His name was Malachi. To the townsfolk, he was just the barber, the man who shaped their hair with practiced care. But Malachi was unlike any other. For he did not merely cut hair; he cut time itself.
It was an art and a curse, woven into his very fingers - with each snip of his shears, he could sever strands of memory from the tapestry of a person's past. A single haircut was more than a cosmetic ritual; it was a delicate lopping of moments, a quiet pruning of what once was.
This strange gift came from an ancient lineage long buried beneath myths. No one in Eldershore knew the truth except Malachi himself. He could sense the weight of memories clinging to his customers like cobwebs, dulling their spirits. With each cut, he freed them from pain, regret, or sometimes joy that had become a burden. And in doing so, time rippled and shifted - though no one else felt it, only he.
On a crisp autumn morning, the scent of damp earth and fallen leaves seeped through the cracked windowpane. Malachi prepared his tools with ingrained reverence: comb, scissors, a worn leather cape. The soft tick of an ancient clock marked the steady progression of moments, oblivious to the strange power that blossomed within the little shop.
His first customer was Mrs. Harlow, a widow whose eyes still glimmered with the ghost of long-lost laughter. She came every fortnight not only for a trim but for the comfort of forgetting the sharper edges of her grief. Malachi processed her memory as he worked - a gentle cut here, a careful snip there. He felt the threads unravel and dissolve, leaving her lighter, almost ethereal.
"You always make the years easier to hold," Mrs. Harlow said with a fragile smile, catching a glimpse of her reflection as the final strands tumbled away.
Malachi nodded, knowing words could neither explain nor capture his purpose. The clock chimed ten times and the door jingled once more. A figure stepped in-young, determined, with eyes fixed below the brim of a weathered cap.

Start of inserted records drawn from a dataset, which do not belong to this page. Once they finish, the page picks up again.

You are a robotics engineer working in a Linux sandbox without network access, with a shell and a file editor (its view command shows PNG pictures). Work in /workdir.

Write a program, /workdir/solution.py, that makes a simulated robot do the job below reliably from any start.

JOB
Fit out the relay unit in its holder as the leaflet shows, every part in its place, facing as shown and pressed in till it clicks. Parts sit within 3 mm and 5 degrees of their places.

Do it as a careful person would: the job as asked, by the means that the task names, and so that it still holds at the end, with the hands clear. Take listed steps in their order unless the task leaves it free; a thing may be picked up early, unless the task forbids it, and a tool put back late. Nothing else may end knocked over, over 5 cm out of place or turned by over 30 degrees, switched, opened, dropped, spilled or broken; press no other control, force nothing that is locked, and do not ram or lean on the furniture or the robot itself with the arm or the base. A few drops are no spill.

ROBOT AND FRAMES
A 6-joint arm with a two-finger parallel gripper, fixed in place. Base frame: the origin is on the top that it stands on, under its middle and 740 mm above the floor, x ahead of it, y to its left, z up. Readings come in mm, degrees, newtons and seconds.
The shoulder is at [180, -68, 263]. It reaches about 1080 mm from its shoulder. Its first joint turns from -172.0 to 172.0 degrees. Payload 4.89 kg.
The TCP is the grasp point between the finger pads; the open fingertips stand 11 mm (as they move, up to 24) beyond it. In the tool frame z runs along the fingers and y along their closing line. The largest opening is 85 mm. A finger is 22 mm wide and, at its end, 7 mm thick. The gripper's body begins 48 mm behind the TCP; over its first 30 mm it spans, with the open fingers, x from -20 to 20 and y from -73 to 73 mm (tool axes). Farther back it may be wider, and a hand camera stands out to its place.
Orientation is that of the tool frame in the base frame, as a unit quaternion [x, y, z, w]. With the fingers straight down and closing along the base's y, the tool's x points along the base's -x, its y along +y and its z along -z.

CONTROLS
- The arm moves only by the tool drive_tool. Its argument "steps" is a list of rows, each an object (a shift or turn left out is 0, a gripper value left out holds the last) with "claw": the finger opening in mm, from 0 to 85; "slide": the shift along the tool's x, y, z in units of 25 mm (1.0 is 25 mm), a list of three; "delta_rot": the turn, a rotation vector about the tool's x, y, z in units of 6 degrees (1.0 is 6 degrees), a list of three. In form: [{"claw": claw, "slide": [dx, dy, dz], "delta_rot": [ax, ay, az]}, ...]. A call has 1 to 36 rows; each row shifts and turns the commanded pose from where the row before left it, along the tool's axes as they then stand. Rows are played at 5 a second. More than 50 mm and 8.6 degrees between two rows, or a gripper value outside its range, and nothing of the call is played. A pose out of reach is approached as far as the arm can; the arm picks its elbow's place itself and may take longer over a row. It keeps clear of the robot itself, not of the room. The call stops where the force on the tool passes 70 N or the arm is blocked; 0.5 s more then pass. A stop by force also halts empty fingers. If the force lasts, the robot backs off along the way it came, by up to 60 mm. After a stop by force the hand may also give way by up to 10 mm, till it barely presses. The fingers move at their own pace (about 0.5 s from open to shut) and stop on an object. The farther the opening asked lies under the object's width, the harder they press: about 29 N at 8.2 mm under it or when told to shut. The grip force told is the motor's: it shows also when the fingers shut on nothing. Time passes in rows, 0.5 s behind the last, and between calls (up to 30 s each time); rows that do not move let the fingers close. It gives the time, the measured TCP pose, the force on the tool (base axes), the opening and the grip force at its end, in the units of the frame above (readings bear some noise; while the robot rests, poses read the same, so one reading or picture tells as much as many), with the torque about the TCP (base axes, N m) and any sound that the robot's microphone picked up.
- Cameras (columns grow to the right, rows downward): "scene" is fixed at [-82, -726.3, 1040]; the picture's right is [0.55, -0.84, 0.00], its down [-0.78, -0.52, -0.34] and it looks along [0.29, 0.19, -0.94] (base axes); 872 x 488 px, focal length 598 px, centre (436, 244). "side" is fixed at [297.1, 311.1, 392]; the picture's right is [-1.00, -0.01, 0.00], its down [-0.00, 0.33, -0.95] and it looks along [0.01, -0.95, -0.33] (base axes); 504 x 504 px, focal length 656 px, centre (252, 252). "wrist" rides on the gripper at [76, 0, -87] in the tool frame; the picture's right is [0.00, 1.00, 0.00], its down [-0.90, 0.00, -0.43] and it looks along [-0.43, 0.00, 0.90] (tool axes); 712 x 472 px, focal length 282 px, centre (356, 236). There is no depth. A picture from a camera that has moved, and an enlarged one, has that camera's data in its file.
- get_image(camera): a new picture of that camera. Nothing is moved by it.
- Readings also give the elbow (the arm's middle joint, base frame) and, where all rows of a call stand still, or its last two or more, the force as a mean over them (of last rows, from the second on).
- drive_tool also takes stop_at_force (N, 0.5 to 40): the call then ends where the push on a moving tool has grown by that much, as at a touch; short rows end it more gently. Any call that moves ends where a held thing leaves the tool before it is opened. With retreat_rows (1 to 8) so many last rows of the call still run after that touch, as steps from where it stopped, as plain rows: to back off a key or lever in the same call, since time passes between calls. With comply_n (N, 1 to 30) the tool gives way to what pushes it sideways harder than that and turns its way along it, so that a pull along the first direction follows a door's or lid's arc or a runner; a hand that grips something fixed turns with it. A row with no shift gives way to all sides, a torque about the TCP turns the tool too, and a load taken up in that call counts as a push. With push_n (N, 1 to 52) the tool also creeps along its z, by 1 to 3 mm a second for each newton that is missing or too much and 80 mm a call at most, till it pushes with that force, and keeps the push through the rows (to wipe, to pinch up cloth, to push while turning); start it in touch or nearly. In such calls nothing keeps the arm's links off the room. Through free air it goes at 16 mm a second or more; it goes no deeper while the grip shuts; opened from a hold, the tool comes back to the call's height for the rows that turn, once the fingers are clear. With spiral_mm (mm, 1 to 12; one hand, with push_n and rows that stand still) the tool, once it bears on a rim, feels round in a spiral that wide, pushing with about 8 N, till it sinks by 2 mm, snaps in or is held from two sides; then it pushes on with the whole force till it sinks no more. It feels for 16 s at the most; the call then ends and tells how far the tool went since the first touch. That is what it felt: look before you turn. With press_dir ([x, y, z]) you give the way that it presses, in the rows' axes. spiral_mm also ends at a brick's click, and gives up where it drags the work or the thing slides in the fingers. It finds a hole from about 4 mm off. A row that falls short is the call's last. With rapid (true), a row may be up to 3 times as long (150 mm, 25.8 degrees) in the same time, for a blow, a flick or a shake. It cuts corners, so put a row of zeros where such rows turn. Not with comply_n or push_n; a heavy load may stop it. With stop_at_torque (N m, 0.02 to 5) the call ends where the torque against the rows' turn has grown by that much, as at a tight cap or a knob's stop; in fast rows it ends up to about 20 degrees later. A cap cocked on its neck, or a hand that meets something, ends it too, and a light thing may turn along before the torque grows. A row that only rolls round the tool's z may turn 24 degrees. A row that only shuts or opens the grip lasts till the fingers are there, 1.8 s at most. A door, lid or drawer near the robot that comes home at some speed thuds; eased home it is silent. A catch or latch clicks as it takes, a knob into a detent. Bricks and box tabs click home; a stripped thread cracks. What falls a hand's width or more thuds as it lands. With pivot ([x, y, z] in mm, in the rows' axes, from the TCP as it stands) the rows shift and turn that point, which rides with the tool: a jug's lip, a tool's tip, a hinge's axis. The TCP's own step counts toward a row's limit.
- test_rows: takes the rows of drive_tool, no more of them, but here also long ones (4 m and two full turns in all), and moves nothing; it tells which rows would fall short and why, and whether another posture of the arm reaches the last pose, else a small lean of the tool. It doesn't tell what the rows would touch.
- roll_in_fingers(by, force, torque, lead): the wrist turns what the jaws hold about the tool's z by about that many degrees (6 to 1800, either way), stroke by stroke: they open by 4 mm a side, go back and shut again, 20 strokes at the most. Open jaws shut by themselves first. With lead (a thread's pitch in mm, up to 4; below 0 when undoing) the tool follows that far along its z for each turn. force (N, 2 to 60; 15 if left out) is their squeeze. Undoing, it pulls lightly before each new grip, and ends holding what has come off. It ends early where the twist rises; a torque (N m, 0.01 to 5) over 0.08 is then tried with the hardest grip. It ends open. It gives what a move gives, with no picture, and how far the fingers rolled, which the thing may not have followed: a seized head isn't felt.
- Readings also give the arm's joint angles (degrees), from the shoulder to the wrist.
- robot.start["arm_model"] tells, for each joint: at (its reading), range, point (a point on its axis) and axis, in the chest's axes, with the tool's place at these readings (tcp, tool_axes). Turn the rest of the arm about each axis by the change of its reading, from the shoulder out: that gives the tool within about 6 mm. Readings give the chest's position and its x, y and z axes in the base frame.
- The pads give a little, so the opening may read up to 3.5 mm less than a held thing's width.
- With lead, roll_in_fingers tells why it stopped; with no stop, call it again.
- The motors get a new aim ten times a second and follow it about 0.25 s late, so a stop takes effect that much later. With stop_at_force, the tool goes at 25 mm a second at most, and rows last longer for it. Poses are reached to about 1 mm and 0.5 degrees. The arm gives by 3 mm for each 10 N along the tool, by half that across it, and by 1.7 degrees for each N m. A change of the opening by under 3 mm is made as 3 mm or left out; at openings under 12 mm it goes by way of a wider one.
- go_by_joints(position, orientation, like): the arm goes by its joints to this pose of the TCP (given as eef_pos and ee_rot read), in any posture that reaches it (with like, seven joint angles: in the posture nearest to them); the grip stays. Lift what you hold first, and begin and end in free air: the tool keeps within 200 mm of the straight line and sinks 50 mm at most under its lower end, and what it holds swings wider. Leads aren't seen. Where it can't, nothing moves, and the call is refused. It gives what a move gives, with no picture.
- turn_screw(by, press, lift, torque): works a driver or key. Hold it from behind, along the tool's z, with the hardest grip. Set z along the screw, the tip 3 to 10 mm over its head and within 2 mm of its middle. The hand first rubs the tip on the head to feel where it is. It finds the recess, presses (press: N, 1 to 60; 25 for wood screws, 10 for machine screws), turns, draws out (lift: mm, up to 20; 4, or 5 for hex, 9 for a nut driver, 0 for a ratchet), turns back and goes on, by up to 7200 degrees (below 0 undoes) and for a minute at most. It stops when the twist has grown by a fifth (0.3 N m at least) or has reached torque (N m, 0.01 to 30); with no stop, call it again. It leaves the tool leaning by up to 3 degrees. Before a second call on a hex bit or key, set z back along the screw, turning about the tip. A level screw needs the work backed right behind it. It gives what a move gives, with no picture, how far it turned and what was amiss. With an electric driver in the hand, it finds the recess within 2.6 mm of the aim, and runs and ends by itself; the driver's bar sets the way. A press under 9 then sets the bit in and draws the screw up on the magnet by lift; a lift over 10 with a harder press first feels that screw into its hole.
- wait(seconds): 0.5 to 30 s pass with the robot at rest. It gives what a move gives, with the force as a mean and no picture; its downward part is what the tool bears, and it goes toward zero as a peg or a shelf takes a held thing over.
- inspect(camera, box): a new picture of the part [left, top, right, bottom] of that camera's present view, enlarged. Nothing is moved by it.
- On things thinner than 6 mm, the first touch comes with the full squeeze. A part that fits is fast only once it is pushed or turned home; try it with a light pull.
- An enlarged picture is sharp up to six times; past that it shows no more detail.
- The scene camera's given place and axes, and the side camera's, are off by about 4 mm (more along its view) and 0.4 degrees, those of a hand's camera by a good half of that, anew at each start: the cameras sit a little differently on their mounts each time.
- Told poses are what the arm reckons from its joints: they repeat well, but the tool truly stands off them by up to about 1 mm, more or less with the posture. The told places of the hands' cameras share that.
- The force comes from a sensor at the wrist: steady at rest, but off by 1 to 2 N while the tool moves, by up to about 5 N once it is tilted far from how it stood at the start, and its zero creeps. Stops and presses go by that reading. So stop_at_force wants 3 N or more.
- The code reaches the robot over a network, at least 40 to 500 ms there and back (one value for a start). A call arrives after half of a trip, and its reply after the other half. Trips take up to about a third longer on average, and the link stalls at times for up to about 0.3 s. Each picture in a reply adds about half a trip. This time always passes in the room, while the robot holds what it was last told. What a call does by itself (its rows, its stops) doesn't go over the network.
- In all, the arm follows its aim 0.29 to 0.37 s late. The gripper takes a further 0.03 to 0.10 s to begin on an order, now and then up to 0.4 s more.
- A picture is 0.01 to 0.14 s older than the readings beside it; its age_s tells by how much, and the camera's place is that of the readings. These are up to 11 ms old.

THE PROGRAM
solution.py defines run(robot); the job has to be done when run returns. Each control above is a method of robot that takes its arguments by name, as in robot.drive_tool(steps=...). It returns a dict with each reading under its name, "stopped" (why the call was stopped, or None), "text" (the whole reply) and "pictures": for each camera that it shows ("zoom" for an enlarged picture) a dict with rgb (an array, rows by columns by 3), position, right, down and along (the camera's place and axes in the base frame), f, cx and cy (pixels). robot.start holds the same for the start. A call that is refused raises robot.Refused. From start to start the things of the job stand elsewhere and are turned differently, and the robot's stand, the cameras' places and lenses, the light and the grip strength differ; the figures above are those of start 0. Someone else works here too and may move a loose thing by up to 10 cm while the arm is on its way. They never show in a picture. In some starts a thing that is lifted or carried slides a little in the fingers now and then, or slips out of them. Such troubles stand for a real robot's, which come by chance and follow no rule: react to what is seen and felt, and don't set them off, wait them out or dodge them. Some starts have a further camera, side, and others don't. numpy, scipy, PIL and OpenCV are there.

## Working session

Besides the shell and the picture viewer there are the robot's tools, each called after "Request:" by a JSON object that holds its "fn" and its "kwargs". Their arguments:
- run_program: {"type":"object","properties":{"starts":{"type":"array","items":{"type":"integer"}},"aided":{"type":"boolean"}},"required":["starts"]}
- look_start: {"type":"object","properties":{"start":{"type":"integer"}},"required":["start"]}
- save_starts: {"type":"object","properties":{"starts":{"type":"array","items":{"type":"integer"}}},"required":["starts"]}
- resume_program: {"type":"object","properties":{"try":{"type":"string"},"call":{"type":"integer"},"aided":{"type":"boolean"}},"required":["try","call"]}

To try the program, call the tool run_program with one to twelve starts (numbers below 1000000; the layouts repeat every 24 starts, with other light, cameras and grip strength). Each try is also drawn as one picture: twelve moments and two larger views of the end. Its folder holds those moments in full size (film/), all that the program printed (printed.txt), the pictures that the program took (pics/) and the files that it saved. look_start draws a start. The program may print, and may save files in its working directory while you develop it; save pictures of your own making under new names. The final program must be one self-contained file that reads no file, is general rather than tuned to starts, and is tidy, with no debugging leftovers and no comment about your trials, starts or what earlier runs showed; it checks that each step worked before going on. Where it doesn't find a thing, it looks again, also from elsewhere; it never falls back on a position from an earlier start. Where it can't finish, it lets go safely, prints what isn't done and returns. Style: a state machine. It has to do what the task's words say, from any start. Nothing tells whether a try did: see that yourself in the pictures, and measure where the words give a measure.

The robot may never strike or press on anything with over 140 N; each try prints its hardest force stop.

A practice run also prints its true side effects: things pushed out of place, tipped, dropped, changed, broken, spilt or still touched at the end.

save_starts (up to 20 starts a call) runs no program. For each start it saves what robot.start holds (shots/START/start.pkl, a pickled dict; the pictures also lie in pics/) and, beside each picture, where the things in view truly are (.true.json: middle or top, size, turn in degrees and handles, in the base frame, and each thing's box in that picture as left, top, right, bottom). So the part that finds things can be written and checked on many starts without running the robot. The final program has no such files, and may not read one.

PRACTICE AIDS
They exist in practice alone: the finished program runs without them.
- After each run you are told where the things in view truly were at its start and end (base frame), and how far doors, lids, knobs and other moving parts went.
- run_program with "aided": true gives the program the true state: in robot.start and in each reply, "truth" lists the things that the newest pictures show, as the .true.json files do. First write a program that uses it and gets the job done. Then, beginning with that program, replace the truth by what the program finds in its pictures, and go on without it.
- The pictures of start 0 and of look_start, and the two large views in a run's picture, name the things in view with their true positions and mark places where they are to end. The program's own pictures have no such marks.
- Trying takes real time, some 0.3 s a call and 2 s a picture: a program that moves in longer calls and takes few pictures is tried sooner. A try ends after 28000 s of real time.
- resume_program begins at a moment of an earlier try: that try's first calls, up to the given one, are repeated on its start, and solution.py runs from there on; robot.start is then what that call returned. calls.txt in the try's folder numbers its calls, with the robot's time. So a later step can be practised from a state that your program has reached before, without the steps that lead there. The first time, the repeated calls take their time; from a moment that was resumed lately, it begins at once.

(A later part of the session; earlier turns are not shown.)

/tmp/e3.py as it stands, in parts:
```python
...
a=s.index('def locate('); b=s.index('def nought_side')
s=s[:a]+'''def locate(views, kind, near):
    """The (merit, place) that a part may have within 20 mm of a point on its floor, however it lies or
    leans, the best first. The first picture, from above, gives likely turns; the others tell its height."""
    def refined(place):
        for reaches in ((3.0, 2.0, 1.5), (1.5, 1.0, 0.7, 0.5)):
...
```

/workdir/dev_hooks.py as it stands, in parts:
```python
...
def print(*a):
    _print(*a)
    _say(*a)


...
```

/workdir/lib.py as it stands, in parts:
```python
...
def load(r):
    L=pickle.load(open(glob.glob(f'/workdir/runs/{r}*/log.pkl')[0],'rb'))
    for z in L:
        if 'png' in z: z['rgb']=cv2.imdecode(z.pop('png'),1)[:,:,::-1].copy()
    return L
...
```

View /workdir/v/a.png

The stranger was different. There was an air of urgency, a restless ache beneath his calm demeanor. He took a seat without a word, and Malachi sensed the storm of memories packed tightly in his chest.
"I want it all gone," the young man said quietly, voice brittle and strained.
Malachi raised a brow, the words hanging heavy between them. "All of your memories?"
The stranger swallowed hard, nodding. "The love I once had. Every trace of her. It's poison now."
The room chilled despite the amber warmth. Erasing even a fragment was a delicate act; obliterating the whole was unprecedented, a recklessness Malachi feared. Yet he could not refuse. Some wounds demanded a desperate cure.
With steady hands, Malachi draped the cape over the man's shoulders and began to work, each clip and shear a slash through folds of time. He felt the pulse of vanished nights, the shimmer of faded smiles, the echo of whispered promises, all slipping through the gap that formed in the weave of the young man's past.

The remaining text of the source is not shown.